Every Hideout world sits on a grid, like graph paper made of square tiles. Once you can name a spot with a couple of numbers, you can tell your script where to do things: teleport a player to here, spawn an NPC there, point a character that way. This page is the map-reading lesson for scripting.

The world is a grid of tiles

Imagine your whole world drawn on graph paper. It's covered in little squares called tiles. A tile is the basic unit of space in Hideout: one step on the grid.

To name any spot, you give two numbers:

  • X is how far across (left to right).
  • Y is how far down (top to bottom).

We write these as a pair in brackets, like (3, 5). That means 3 tiles across and 5 tiles down. Same idea as a chessboard square or a spreadsheet cell (B2, C5), just with numbers for both.

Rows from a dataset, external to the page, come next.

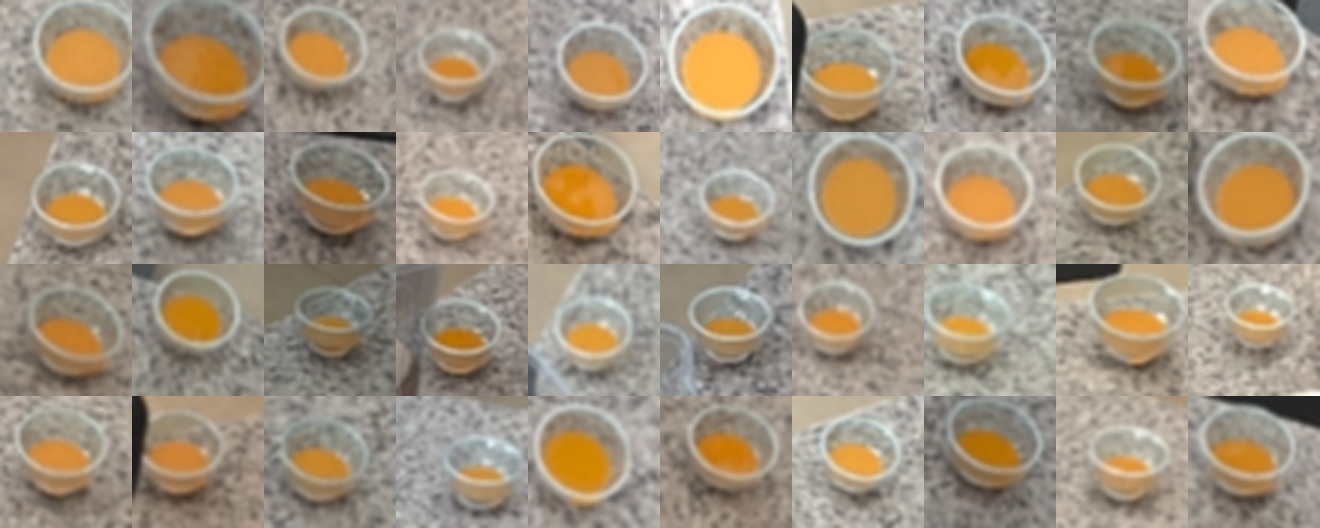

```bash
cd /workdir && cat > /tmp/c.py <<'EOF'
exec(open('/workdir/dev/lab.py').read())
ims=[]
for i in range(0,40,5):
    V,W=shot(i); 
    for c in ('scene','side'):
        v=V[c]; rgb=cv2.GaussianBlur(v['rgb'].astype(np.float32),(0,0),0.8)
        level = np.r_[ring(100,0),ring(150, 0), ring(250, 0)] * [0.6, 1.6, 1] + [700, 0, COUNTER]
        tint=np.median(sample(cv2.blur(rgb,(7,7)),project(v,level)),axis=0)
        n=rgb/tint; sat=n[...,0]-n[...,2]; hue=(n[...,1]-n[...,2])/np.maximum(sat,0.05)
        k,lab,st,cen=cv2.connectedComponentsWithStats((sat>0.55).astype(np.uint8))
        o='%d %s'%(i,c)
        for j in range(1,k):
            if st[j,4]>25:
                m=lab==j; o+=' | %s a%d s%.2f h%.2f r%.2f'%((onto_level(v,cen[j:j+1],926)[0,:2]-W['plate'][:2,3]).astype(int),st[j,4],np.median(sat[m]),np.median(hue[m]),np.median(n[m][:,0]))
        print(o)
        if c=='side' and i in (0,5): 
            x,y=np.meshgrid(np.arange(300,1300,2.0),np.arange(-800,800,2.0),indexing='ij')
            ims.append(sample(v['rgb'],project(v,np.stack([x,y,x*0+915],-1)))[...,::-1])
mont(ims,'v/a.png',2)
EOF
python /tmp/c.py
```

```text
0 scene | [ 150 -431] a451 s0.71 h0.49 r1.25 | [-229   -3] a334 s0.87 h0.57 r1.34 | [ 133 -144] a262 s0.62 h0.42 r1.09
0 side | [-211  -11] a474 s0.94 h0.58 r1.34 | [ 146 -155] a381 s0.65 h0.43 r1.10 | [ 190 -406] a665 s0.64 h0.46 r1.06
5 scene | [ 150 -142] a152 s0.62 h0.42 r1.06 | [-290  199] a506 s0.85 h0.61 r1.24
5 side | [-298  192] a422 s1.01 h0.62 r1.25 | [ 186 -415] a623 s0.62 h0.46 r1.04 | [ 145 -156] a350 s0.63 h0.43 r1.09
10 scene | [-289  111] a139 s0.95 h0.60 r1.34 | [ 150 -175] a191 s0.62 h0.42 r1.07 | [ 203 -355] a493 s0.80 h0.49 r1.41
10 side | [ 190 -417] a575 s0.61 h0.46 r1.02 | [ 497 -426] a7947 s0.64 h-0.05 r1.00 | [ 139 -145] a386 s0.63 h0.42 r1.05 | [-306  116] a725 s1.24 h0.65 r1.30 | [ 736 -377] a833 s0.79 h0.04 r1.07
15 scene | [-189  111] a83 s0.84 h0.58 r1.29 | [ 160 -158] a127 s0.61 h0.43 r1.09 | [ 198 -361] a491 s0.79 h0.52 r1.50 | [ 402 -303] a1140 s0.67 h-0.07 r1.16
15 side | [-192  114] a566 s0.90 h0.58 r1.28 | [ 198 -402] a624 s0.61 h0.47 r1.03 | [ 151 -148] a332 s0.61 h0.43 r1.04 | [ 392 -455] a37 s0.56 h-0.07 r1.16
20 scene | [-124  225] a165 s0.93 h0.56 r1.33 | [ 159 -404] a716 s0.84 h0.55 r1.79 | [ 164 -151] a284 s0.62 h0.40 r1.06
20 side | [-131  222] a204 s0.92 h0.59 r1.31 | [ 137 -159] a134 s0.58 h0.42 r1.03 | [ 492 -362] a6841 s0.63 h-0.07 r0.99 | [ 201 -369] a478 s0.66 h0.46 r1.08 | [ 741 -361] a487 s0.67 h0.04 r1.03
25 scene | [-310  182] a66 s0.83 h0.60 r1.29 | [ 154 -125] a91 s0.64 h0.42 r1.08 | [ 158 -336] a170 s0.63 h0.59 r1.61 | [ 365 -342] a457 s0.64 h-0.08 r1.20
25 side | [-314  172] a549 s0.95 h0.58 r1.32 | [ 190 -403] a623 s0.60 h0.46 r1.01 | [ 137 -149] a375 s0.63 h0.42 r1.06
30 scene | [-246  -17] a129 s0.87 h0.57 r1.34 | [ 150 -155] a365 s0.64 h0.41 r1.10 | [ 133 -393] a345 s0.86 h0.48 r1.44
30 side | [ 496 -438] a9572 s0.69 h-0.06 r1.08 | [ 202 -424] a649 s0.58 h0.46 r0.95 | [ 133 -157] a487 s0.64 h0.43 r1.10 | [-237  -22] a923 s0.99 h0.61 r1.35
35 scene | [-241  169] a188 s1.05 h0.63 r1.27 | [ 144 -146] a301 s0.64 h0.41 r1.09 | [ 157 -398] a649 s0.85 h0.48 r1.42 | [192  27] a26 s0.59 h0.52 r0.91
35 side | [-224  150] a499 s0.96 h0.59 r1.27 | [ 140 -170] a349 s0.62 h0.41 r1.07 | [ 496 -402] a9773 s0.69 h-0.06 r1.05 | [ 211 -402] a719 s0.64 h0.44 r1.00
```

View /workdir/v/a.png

Block snippetX counts across, Y counts down, (0, 0) is the top-left, and Z adds height when you need it.
One tile = one unit

When you type numbers into a script, one unit is one whole tile. So (3, 5) is the 4th tile across and the 6th tile down (we start counting from 0; see below). You never have to think in pixels.

The origin: where (0, 0) is

There's one special tile that all the numbers are measured from. It's called the origin, and it sits at the top-left corner of the grid. Its address is (0, 0).

Everything grows out from there:

  • X gets bigger as you go right. Bigger X = further east.
  • Y gets bigger as you go down. Bigger Y = further south.
Gotcha: down is bigger, not up

This trips up almost everyone. In Hideout, going down the screen makes Y bigger, and going up makes Y smaller. So the tile above (3, 5) is (3, 4), and the tile below it is (3, 6). If your character keeps moving the wrong way, this is usually why.

What about height? The Z number

The grid is flat, but worlds aren't always flat. Sometimes things float or sit up high. That's where a third number comes in:

  • Z is how far up (height). Higher Z = higher off the ground.

Most of the time you're working on the ground, so Z is just 0. You only reach for Z when you want something off the floor.

So the full set of three numbers is:

LetterMeansBigger value goes…
Xhow far acrossright (east)
Yhow far downdown (south)
Zhow far upup (higher)

Positions and vectors

A position is an address on the grid, a spot. In scripting, a bundle of numbers like this is called a vector (say it "VEK-ter"). Don't let the word scare you: a vector is a little container that holds a couple of numbers together so you can pass them around as one thing.

Hideout has two kinds of vector, and the difference is how many numbers they hold.

Vector2: a flat spot (X, Y)

A Vector2 holds two numbers: X and Y. It's a spot on the flat grid, with no height. You build one with the Coordinate (X, Y) block.

Coordinate (X, Y)A Vector2: an across-and-down spot like (3, 5).

A fresh one starts at (0, 0). Vector2s are mostly used as the corners of areas (more on that on the Areas page).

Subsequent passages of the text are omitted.